Patricia Racette had the vocal power and the dramatic presence to make Minnie almost believable. The top notes were a bit of a smear, but she overwhelmed the house with her ecstatic, almost unhinged shrieks (“È mio!”) at the end of Act II. As Dick Johnson, the tenor Gwyn Hughes Jones made the best impression when he deployed the more subtle sides of his voice. Baritone Mark Delavan had the swagger and snarl for the besotted bully Jack Rance, matched by the more restrained Ashby of Raymond Aceto. A posse of apprentices filled out the rest of the cast, including the baritone Andrew Paulson, a native of Great Falls, Va., as Happy. The singing in the male chorus numbers (prepared by Susanne Sheston), both full-bodied and nostalgic, was one of the highlights of the evening.

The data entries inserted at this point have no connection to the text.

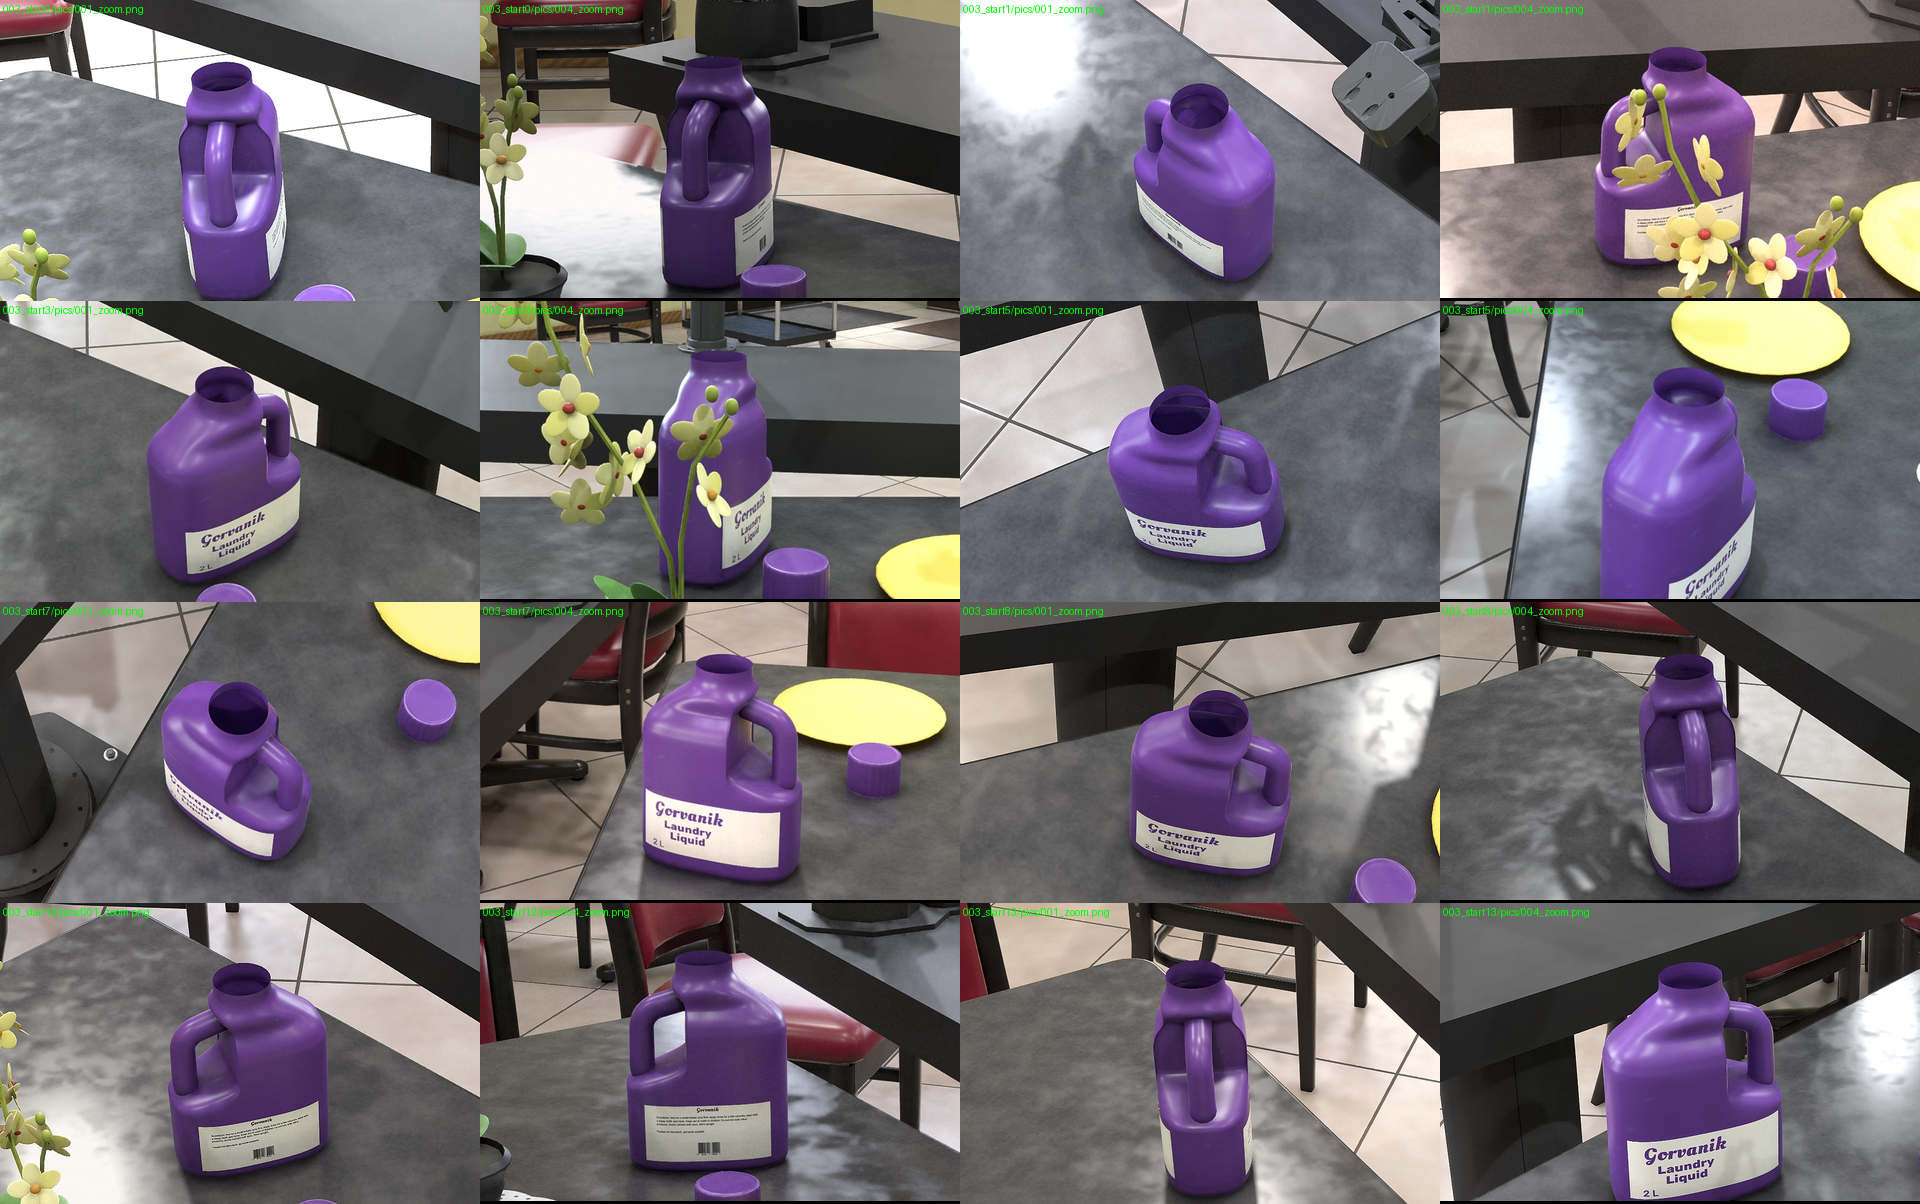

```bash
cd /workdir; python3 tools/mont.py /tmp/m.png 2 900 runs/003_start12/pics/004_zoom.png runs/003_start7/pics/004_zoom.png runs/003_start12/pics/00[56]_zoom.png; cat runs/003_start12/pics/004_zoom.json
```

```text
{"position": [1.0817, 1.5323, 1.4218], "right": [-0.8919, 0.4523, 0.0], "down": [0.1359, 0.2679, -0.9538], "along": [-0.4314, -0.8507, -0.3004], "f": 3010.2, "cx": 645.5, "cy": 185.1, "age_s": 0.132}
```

Jones’s production was first staged at the English National Opera, where it won an Olivier Award last year. Although the libretto is set around 1850, at the height of the California Gold Rush, Jones moves it into the early the 20th century, with buildings illuminated by electric light. The small size of the Polka Saloon in Miriam Buether’s sets, with its tiny chairs, low ceiling and cramped side hall for the men to dance, made the characters seem more childlike, and underscored the men’s longing for home; while Minnie, in her tiny cabin, was like a doll in her dollhouse. Conductor Emmanuel Villaume led a clean and beautifully varied reading of Puccini’s most beautiful score, whose subtleties are better appreciated live than on recording.
Mozart may be a staple at the Santa Fe Opera, but Mozart is rarely the highlight of any season here, though “Lucio Silla” in 2005 was a rare exception. This year’s “Don Giovanni” supported the trend: mostly pleasant but with some inevitable disappointment.
Daniel Okulitch made a physically attractive Don Giovanni, but his voice sounded oddly shallow on stage. Kyle Ketelsen made a fine company debut as Leporello, although he needs to find another mannerism besides the foot stomp he turned to in almost every scene. Edgaras Montvidas had an effective but not pretty sound, the runs not quite smooth enough to justify not cutting Ottavio’s second aria, “Il mio tesoro.” Jarrett Ott, an apprentice, was a sympathetic Masetto, and Soloman Howard reprised his booming Commendatore, heard in 2012 at the Washington National Opera.
The women were generally stronger, led by the powerhouse Donna Anna of Leah Crocetto, whose spitefulness made one suspect the character’s innocence. Keri Alkema was an incisive Donna Elvira, a bitter foil to Okulitch’s playful Don Giovanni. The Zerlina of Welsh lyric soprano Rhian Lois, in her American debut, was cute as a button, with a sweet musicality.
In this puzzling new production, the director Ron Daniels, known in Washington for his “Othello” at the Shakespeare Theatre Company last spring, said that he wanted to create “the interior of a dream space.” The set (by Riccardo Hernandez) recalled something like Trump Tower, with curved walls of polished black, a gold bathtub, and other tacky decor. The only object of interest was a huge statue that rose up at the back of the stage, crept forward, and then receded. The statue suggested different things to different viewers — a skull, a sphinx, a woman wearing a veil — and projections of flowers and colors (designed by Peter Nigrini) washed over it.
Musically, the evening foundered on the conducting of John Nelson, with slightly erratic tempos and problems coordinating the pit and the stage; Nelson had similar problems in the 2013 “Marriage of Figaro” here. The piece came to life a bit more in the recitatives, when Glenn Lewis took over on the fortepiano, seated at the left corner of the pit so he could see and interact with the singers. More than once, Lewis worked witty allusions to other arias into his continuo realization, coinciding with mentions of the characters who sing them.
As part of expansions built for the 60th anniversary season, Santa Fe Opera has nearly doubled the size of its backstage space, making more complicated set changes possible. A new Opera Club space affords beautiful views of the surrounding mountains and of the theater.
The Santa Fe Opera’s 2017 season includes the world premiere of the new opera “The (R)evolution of Steve Jobs” by Mason Bates as well as new productions of Handel’s “Alcina,” Rimsky-Korsakov’s “The Golden Cockerel,” Donizetti’s “Lucia di Lammermoor,” and Johann Strauss’s “Die Fledermaus.”
The Santa Fe Opera’s 2016 season continues through August 27.